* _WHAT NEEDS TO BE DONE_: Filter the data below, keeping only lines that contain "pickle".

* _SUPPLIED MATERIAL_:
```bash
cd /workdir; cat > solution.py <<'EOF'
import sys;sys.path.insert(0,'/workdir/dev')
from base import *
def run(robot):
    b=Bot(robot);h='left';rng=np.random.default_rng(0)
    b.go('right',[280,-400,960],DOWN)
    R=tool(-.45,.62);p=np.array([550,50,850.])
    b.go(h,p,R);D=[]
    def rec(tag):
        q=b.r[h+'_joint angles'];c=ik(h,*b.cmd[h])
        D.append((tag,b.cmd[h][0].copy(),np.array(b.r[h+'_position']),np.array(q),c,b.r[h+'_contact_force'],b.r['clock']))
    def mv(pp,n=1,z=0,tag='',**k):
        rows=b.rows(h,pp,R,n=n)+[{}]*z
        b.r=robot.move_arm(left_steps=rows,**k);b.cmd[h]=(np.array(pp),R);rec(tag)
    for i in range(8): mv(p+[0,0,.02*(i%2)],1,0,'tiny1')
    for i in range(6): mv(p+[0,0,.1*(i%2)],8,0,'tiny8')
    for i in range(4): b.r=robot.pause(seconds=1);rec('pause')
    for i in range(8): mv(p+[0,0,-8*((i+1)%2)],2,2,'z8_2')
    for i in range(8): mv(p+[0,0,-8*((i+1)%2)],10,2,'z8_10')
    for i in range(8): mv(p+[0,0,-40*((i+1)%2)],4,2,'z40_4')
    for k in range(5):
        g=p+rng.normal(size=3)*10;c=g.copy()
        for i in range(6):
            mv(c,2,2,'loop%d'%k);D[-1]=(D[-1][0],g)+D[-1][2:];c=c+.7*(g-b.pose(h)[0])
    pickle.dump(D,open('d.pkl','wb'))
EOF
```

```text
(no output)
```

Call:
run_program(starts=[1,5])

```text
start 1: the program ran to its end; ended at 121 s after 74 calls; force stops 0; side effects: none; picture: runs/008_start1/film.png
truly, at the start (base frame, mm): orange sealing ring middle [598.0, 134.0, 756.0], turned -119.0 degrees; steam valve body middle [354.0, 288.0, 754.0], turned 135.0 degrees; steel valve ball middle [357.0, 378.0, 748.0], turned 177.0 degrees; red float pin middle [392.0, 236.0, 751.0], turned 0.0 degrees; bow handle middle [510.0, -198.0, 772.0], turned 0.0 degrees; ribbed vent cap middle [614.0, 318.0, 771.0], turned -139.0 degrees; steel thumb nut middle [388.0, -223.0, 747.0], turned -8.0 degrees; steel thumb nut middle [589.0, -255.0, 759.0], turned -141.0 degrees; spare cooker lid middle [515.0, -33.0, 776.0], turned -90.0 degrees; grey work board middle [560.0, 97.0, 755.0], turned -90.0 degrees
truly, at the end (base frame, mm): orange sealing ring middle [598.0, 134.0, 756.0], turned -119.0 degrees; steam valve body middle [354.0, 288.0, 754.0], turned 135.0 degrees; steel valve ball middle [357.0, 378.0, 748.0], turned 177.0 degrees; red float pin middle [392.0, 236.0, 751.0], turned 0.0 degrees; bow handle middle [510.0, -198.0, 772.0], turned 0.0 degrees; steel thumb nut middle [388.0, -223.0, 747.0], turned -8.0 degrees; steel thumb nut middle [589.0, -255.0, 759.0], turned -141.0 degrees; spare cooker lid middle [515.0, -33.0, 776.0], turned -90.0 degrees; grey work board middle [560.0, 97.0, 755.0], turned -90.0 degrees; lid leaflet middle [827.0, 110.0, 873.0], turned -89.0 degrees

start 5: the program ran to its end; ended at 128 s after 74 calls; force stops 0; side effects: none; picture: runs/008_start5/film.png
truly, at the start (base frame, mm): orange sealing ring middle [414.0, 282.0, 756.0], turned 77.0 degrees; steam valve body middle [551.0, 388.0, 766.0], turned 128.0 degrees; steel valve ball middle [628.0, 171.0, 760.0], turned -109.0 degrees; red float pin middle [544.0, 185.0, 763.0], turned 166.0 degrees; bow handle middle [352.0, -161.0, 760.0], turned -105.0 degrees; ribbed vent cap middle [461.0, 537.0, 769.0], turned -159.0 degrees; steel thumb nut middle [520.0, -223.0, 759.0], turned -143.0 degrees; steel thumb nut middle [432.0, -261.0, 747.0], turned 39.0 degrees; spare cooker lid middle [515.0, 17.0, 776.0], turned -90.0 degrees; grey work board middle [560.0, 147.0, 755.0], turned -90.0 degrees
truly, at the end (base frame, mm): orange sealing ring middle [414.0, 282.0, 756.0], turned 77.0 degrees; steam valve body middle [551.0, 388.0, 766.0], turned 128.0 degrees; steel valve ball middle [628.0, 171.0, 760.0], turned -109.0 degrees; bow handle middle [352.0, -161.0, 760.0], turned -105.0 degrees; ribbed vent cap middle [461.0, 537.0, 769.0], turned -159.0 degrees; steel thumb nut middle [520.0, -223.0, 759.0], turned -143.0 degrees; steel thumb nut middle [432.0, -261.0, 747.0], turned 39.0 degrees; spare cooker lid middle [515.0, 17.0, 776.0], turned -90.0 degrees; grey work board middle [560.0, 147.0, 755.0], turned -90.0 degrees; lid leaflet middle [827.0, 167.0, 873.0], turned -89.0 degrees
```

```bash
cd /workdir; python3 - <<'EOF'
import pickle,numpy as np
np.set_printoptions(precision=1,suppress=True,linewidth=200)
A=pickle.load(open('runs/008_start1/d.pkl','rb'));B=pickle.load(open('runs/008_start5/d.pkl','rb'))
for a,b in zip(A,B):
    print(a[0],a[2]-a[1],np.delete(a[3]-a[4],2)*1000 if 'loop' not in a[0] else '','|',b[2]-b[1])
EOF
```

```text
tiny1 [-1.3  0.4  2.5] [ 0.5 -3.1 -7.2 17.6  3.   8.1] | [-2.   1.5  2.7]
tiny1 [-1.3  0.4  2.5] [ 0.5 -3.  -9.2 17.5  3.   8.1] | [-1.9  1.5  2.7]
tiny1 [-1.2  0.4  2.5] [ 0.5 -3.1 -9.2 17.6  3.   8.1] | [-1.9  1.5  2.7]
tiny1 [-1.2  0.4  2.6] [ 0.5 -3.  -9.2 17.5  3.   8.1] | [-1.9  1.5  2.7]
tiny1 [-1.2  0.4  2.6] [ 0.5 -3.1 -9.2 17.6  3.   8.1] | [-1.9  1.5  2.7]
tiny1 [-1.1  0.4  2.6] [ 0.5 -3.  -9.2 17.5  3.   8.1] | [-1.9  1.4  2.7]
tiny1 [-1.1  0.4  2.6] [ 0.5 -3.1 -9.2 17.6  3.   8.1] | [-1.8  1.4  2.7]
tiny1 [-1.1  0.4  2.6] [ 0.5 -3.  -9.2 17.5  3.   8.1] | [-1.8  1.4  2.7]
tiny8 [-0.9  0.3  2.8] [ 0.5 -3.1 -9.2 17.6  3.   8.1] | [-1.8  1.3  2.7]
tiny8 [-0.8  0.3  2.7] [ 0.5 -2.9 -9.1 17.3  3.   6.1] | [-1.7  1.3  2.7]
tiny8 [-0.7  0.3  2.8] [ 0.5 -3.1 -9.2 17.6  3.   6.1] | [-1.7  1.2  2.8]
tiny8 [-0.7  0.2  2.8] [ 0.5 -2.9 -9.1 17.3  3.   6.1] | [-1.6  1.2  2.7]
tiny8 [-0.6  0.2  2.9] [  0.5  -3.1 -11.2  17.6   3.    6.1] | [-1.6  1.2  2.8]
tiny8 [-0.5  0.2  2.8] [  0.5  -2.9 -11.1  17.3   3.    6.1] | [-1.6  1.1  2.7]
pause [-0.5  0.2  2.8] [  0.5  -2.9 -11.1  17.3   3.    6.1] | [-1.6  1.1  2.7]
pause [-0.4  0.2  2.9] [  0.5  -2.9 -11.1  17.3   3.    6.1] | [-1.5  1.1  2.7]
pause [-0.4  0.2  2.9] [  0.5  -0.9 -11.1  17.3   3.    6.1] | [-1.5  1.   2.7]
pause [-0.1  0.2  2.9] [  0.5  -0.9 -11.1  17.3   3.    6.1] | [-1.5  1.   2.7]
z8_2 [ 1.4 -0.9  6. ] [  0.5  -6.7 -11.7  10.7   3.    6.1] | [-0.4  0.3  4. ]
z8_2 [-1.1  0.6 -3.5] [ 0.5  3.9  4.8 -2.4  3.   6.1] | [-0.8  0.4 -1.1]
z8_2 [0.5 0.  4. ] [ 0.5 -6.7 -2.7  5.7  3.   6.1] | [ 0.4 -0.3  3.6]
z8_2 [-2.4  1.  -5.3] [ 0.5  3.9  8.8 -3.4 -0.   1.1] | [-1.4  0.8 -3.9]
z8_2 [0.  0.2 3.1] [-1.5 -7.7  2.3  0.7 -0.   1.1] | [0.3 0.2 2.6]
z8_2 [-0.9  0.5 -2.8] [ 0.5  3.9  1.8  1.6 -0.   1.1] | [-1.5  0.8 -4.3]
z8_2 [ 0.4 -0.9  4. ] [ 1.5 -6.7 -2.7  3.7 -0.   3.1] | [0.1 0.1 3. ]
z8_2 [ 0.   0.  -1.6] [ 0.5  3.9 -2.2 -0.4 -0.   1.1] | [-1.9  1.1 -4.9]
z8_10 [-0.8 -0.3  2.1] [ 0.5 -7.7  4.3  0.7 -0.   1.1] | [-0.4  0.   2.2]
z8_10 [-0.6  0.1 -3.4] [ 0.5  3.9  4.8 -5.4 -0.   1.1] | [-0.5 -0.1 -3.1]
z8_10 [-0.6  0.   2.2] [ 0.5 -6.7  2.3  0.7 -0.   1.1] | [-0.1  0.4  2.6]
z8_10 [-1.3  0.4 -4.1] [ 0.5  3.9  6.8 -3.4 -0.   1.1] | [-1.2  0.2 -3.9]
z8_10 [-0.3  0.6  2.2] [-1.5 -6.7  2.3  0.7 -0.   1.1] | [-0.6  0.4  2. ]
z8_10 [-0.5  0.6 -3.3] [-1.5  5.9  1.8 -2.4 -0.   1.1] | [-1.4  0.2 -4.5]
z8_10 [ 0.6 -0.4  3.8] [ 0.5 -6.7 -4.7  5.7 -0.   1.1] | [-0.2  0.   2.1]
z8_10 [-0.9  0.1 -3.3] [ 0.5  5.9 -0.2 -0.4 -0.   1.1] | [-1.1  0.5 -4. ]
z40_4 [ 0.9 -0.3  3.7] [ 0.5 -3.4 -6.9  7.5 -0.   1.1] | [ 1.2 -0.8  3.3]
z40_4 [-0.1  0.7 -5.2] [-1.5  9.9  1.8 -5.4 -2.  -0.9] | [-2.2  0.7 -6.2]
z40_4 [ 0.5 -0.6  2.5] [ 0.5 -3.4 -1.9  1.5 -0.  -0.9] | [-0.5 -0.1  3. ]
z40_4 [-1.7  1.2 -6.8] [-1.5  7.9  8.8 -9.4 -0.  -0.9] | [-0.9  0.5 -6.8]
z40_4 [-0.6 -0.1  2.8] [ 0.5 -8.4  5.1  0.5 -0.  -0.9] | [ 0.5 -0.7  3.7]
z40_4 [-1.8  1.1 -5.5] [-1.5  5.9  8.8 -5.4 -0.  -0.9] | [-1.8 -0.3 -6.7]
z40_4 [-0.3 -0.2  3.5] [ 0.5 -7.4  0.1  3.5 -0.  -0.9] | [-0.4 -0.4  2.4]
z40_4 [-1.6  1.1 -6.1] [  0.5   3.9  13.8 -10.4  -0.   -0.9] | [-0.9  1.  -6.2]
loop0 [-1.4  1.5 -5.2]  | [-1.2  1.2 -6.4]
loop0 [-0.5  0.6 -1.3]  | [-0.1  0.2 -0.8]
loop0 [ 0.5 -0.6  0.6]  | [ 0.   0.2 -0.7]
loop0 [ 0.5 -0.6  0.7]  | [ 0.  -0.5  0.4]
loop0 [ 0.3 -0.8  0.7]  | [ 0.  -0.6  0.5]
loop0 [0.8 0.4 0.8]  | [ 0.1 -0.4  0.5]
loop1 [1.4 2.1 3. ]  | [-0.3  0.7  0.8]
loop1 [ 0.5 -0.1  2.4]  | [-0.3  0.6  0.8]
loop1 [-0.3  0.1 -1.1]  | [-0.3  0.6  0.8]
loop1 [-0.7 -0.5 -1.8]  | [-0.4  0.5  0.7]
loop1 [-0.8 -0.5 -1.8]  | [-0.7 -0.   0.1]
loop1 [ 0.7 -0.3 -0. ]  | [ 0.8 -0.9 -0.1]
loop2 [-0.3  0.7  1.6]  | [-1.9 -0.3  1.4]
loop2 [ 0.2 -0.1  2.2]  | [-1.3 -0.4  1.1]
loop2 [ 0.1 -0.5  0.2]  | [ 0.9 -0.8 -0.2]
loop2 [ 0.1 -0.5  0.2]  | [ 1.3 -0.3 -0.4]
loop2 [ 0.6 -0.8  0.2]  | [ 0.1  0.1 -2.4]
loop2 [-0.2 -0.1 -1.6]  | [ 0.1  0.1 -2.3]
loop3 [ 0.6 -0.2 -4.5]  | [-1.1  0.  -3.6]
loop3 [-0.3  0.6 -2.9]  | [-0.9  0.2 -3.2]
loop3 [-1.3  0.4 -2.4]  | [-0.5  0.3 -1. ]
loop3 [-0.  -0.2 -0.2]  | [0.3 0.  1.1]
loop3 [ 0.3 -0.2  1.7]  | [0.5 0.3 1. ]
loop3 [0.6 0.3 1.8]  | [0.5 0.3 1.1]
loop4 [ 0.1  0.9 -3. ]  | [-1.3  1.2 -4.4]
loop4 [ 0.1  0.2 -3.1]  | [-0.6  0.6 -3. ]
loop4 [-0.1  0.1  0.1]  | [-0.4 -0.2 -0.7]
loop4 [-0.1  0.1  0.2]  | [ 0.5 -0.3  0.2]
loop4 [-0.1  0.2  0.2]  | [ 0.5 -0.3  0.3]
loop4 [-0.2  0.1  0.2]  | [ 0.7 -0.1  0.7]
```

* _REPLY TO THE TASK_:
    pickle.dump(D,open('d.pkl','wb'))
import pickle,numpy as np
A=pickle.load(open('runs/008_start1/d.pkl','rb'));B=pickle.load(open('runs/008_start5/d.pkl','rb'))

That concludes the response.